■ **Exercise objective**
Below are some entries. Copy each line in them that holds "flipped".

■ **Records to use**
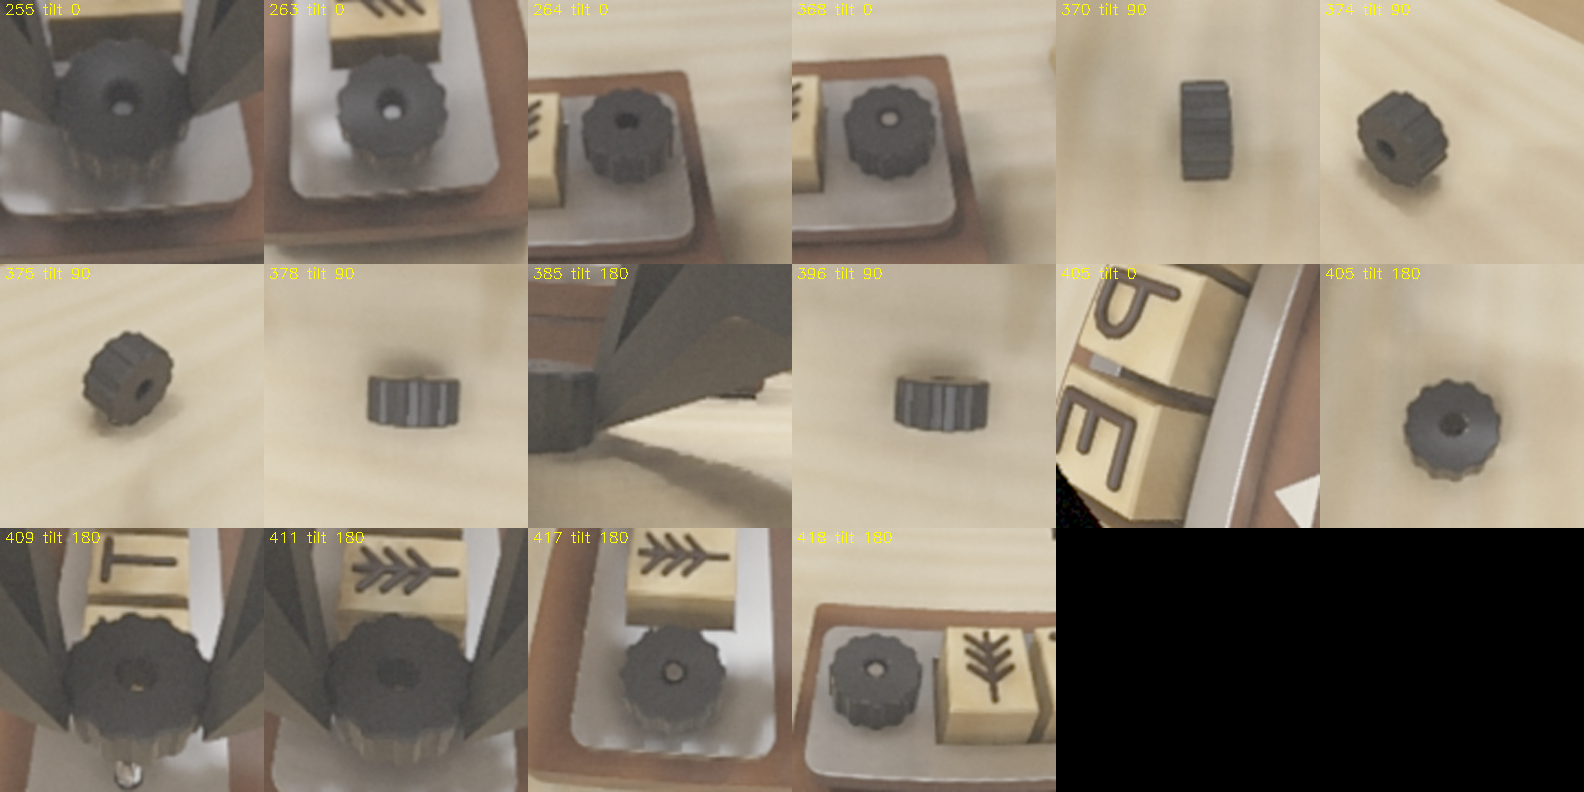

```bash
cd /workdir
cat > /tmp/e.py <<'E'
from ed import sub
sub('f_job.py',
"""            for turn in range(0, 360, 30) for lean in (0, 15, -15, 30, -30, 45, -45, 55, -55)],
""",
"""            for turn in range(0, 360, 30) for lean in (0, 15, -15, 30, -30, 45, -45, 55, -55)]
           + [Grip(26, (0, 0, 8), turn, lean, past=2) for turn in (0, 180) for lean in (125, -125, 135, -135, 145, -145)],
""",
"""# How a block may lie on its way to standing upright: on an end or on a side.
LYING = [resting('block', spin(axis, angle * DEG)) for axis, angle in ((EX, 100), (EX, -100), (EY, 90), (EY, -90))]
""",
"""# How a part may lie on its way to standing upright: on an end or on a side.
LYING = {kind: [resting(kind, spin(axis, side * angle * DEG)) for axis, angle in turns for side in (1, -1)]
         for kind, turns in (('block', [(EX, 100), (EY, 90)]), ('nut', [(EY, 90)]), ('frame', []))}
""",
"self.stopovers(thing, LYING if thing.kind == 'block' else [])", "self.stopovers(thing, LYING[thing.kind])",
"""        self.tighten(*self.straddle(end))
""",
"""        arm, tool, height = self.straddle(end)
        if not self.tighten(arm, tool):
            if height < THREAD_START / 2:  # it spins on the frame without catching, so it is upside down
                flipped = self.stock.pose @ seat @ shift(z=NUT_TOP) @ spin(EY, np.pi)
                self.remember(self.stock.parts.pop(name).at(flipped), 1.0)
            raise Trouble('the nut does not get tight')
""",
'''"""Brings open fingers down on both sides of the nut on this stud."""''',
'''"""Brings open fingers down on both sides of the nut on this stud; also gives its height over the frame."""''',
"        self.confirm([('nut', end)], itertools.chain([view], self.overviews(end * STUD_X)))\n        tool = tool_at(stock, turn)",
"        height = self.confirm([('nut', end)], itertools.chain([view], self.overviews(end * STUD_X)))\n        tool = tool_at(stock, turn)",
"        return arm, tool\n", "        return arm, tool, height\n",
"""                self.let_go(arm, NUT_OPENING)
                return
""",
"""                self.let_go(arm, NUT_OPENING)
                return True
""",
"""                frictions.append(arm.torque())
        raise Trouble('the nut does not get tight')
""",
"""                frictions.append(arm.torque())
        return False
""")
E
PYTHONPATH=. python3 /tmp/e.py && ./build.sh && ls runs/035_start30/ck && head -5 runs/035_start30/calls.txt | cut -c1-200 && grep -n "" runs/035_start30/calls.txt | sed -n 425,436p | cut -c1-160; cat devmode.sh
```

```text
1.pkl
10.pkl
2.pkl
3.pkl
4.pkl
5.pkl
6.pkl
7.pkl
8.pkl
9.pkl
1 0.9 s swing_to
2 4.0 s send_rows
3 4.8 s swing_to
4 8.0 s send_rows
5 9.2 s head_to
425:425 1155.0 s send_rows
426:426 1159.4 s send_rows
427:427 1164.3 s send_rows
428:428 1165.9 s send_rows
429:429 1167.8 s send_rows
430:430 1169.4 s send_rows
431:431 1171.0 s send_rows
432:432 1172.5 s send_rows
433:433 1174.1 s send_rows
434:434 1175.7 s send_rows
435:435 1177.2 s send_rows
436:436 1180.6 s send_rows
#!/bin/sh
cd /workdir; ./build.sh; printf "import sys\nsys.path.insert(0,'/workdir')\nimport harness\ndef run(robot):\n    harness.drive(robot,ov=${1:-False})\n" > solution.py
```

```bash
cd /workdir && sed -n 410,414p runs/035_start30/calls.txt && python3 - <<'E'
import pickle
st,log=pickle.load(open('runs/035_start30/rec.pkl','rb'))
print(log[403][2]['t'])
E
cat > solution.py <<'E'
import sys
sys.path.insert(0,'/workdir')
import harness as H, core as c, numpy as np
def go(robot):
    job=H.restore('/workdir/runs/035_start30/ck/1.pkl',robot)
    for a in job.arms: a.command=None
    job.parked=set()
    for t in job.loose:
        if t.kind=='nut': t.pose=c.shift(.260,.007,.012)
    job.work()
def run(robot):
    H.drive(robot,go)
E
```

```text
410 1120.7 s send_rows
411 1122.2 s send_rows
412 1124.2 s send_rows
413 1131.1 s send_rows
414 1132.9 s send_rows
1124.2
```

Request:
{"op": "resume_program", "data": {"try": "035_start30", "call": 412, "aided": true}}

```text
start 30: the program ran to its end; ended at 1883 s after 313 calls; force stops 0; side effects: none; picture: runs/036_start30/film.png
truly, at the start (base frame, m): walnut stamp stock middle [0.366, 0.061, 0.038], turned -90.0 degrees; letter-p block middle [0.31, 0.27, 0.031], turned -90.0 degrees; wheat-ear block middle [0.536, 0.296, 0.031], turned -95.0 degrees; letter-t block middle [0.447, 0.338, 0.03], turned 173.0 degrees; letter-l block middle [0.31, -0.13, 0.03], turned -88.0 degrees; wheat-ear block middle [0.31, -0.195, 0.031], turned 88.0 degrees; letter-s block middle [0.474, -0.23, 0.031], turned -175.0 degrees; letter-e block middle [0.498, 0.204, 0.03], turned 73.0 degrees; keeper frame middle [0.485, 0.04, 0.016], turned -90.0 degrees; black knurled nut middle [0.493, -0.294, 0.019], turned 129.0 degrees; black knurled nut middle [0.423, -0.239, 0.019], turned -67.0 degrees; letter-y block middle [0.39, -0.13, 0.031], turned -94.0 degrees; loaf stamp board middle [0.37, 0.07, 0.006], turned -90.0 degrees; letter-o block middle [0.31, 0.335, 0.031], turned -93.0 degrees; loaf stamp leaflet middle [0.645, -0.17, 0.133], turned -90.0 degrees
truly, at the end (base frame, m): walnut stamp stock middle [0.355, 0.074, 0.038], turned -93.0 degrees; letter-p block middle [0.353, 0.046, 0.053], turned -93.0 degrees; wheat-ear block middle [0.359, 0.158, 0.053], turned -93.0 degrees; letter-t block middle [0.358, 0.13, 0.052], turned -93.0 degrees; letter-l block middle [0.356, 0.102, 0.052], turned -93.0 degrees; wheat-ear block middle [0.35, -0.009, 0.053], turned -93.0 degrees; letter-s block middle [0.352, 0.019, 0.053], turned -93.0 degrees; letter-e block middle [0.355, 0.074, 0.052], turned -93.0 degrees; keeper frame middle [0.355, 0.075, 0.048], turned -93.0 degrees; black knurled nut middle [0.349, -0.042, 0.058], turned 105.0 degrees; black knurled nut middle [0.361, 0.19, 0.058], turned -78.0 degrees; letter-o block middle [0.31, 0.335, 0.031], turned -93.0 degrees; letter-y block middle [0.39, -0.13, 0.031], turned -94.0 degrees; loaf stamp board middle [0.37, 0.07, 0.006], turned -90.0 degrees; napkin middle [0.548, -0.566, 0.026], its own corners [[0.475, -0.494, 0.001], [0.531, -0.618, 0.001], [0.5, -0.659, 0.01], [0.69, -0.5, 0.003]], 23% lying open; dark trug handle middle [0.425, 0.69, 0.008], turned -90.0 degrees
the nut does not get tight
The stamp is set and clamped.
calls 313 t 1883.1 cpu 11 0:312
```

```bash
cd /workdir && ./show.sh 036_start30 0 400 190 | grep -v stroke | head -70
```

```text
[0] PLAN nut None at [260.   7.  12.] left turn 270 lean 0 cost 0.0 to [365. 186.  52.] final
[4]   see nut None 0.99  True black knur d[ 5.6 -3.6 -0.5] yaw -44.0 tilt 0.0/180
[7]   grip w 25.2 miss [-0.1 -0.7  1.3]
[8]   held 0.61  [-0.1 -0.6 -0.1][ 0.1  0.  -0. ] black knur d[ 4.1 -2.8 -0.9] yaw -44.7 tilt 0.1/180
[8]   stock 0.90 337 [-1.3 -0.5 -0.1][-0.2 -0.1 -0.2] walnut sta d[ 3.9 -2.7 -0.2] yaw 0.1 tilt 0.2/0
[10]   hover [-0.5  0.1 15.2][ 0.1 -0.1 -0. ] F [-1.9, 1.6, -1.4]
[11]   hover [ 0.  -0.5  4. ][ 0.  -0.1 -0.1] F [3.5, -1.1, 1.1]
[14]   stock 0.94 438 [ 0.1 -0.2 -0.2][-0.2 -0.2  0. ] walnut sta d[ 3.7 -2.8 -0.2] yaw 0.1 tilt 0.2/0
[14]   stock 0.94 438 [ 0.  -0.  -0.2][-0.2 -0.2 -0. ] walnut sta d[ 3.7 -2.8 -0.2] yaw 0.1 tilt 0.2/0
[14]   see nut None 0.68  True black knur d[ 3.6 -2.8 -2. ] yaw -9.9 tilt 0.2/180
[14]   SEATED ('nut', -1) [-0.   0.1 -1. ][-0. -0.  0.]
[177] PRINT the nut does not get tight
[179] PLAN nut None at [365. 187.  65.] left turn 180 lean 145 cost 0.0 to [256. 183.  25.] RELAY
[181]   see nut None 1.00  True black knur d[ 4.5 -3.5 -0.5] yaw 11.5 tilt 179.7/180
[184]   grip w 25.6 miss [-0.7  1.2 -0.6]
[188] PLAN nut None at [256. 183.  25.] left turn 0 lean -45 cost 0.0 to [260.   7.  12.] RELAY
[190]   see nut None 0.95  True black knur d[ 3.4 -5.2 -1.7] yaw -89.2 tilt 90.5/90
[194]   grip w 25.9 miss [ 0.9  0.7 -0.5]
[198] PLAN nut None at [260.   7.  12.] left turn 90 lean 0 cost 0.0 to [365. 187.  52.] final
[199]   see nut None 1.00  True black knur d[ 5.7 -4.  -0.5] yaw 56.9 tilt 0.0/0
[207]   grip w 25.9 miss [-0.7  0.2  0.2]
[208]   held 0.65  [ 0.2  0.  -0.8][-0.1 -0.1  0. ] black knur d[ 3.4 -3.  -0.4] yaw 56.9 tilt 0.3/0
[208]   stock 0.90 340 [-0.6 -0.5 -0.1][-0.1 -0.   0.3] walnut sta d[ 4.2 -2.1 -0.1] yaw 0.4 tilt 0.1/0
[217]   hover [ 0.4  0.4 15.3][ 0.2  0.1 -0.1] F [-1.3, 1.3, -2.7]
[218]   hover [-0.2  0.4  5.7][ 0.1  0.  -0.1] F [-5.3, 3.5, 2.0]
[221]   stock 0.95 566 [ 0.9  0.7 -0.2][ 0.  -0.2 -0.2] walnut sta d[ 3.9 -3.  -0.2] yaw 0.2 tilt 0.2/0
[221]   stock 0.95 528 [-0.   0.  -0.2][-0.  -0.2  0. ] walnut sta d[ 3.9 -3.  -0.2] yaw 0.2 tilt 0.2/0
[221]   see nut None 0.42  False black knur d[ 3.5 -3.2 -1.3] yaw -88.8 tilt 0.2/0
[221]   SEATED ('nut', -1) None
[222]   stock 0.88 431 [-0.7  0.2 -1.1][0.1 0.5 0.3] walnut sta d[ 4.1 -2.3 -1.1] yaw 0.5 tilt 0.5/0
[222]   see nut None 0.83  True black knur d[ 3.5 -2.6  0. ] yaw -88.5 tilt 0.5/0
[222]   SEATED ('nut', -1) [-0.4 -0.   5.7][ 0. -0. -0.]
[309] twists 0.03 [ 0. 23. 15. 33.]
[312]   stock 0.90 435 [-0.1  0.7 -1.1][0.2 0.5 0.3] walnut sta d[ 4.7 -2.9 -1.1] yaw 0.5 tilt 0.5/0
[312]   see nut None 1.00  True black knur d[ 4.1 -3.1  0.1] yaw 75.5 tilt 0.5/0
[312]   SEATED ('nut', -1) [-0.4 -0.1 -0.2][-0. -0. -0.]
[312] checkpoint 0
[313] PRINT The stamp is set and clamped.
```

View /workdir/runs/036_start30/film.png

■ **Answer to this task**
                flipped = self.stock.pose @ seat @ shift(z=NUT_TOP) @ spin(EY, np.pi)
                self.remember(self.stock.parts.pop(name).at(flipped), 1.0)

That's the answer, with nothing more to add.